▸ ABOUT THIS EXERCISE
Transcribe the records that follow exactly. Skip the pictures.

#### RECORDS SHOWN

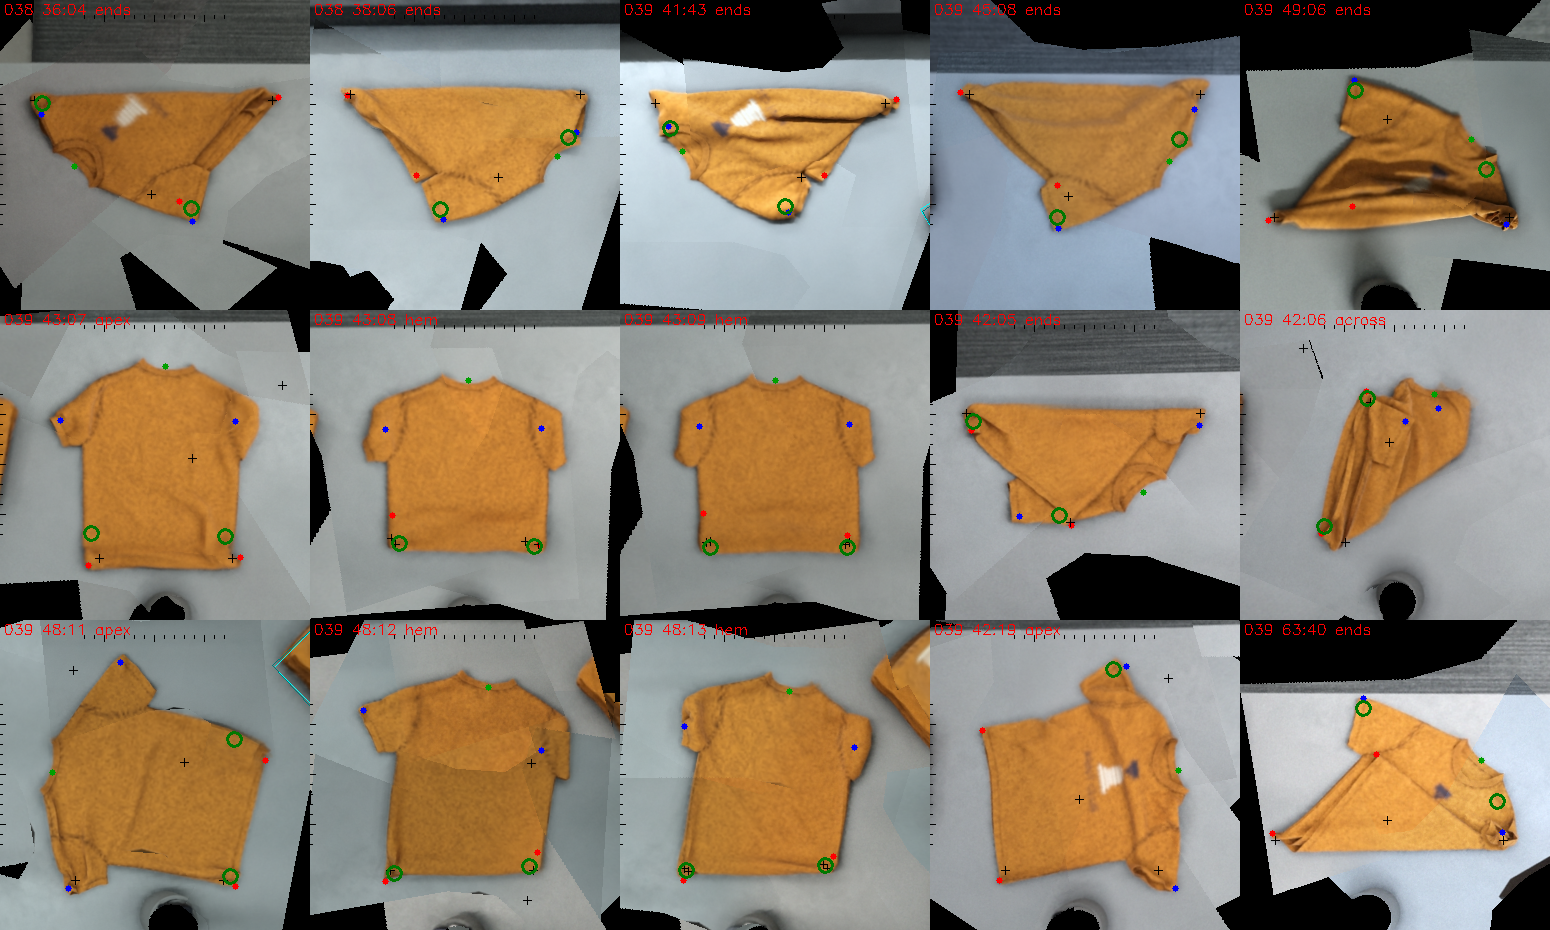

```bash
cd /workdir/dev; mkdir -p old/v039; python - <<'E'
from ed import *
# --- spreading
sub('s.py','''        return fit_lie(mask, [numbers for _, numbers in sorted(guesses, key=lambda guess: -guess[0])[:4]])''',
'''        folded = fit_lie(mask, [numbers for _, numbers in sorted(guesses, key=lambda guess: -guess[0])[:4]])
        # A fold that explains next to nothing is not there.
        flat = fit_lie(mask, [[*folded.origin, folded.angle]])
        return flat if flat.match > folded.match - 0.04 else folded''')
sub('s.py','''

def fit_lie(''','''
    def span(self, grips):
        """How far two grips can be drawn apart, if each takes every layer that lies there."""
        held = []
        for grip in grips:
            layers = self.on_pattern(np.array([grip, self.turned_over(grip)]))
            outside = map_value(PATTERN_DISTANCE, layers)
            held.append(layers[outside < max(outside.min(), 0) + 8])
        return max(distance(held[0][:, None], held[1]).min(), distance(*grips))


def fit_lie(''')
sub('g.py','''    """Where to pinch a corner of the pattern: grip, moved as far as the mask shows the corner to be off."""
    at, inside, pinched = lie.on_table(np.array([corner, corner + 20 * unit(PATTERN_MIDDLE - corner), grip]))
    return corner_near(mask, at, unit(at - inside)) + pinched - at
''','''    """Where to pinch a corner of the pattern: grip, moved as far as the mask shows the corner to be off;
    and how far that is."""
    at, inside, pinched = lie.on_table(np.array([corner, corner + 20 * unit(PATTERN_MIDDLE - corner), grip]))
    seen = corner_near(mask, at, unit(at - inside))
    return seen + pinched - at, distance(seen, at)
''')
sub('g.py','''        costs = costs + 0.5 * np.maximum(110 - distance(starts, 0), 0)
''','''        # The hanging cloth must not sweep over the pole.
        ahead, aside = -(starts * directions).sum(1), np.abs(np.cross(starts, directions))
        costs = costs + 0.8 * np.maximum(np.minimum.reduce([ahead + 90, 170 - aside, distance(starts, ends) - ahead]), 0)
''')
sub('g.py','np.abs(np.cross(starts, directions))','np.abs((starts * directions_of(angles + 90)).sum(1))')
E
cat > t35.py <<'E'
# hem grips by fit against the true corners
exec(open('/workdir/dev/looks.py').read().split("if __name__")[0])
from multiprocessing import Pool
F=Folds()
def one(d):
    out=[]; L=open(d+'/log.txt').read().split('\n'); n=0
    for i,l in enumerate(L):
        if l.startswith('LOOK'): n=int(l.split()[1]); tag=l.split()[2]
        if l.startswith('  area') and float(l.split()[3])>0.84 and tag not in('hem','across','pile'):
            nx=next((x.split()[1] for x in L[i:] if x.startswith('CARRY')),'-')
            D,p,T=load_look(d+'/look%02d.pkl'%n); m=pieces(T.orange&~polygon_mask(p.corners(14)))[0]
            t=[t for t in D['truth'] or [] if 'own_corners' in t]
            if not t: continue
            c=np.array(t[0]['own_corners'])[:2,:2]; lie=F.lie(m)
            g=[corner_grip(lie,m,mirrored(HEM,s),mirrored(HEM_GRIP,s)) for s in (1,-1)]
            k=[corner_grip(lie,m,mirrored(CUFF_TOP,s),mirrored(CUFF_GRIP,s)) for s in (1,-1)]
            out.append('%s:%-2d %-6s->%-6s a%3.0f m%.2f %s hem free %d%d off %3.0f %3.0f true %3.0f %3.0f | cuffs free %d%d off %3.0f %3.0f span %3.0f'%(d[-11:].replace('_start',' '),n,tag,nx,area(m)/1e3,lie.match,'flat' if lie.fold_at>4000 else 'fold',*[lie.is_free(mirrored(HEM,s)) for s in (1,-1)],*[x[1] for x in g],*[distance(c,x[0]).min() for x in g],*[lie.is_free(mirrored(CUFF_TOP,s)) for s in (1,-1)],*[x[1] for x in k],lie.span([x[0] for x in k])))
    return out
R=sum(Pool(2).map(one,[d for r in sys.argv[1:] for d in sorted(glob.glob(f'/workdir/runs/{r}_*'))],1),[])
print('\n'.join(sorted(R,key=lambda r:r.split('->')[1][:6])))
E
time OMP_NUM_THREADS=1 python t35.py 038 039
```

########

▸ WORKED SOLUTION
```bash
cd /workdir/dev; mkdir -p old/v039; python - <<'E'
from ed import *
# --- spreading
sub('s.py','''        return fit_lie(mask, [numbers for _, numbers in sorted(guesses, key=lambda guess: -guess[0])[:4]])''',
'''        folded = fit_lie(mask, [numbers for _, numbers in sorted(guesses, key=lambda guess: -guess[0])[:4]])
        # A fold that explains next to nothing is not there.
        flat = fit_lie(mask, [[*folded.origin, folded.angle]])
        return flat if flat.match > folded.match - 0.04 else folded''')
sub('s.py','''

def fit_lie(''','''
    def span(self, grips):
        """How far two grips can be drawn apart, if each takes every layer that lies there."""
        held = []
        for grip in grips:
            layers = self.on_pattern(np.array([grip, self.turned_over(grip)]))
            outside = map_value(PATTERN_DISTANCE, layers)
            held.append(layers[outside < max(outside.min(), 0) + 8])
        return max(distance(held[0][:, None], held[1]).min(), distance(*grips))


def fit_lie(''')
sub('g.py','''    """Where to pinch a corner of the pattern: grip, moved as far as the mask shows the corner to be off."""
    at, inside, pinched = lie.on_table(np.array([corner, corner + 20 * unit(PATTERN_MIDDLE - corner), grip]))
    return corner_near(mask, at, unit(at - inside)) + pinched - at
''','''    """Where to pinch a corner of the pattern: grip, moved as far as the mask shows the corner to be off;
    and how far that is."""
    at, inside, pinched = lie.on_table(np.array([corner, corner + 20 * unit(PATTERN_MIDDLE - corner), grip]))
    seen = corner_near(mask, at, unit(at - inside))
    return seen + pinched - at, distance(seen, at)
''')
sub('g.py','''        costs = costs + 0.5 * np.maximum(110 - distance(starts, 0), 0)
''','''        # The hanging cloth must not sweep over the pole.
        ahead, aside = -(starts * directions).sum(1), np.abs(np.cross(starts, directions))
        costs = costs + 0.8 * np.maximum(np.minimum.reduce([ahead + 90, 170 - aside, distance(starts, ends) - ahead]), 0)
''')
sub('g.py','np.abs(np.cross(starts, directions))','np.abs((starts * directions_of(angles + 90)).sum(1))')
E
cat > t35.py <<'E'
# hem grips by fit against the true corners
exec(open('/workdir/dev/looks.py').read().split("if __name__")[0])
from multiprocessing import Pool
F=Folds()
def one(d):
    out=[]; L=open(d+'/log.txt').read().split('\n'); n=0
    for i,l in enumerate(L):
        if l.startswith('LOOK'): n=int(l.split()[1]); tag=l.split()[2]
        if l.startswith('  area') and float(l.split()[3])>0.84 and tag not in('hem','across','pile'):
            nx=next((x.split()[1] for x in L[i:] if x.startswith('CARRY')),'-')
            D,p,T=load_look(d+'/look%02d.pkl'%n); m=pieces(T.orange&~polygon_mask(p.corners(14)))[0]
            t=[t for t in D['truth'] or [] if 'own_corners' in t]
            if not t: continue
            c=np.array(t[0]['own_corners'])[:2,:2]; lie=F.lie(m)
            g=[corner_grip(lie,m,mirrored(HEM,s),mirrored(HEM_GRIP,s)) for s in (1,-1)]
            k=[corner_grip(lie,m,mirrored(CUFF_TOP,s),mirrored(CUFF_GRIP,s)) for s in (1,-1)]
            out.append('%s:%-2d %-6s->%-6s a%3.0f m%.2f %s hem free %d%d off %3.0f %3.0f true %3.0f %3.0f | cuffs free %d%d off %3.0f %3.0f span %3.0f'%(d[-11:].replace('_start',' '),n,tag,nx,area(m)/1e3,lie.match,'flat' if lie.fold_at>4000 else 'fold',*[lie.is_free(mirrored(HEM,s)) for s in (1,-1)],*[x[1] for x in g],*[distance(c,x[0]).min() for x in g],*[lie.is_free(mirrored(CUFF_TOP,s)) for s in (1,-1)],*[x[1] for x in k],lie.span([x[0] for x in k])))
    return out
R=sum(Pool(2).map(one,[d for r in sys.argv[1:] for d in sorted(glob.glob(f'/workdir/runs/{r}_*'))],1),[])
print('\n'.join(sorted(R,key=lambda r:r.split('->')[1][:6])))
E
time OMP_NUM_THREADS=1 python t35.py 038 039
```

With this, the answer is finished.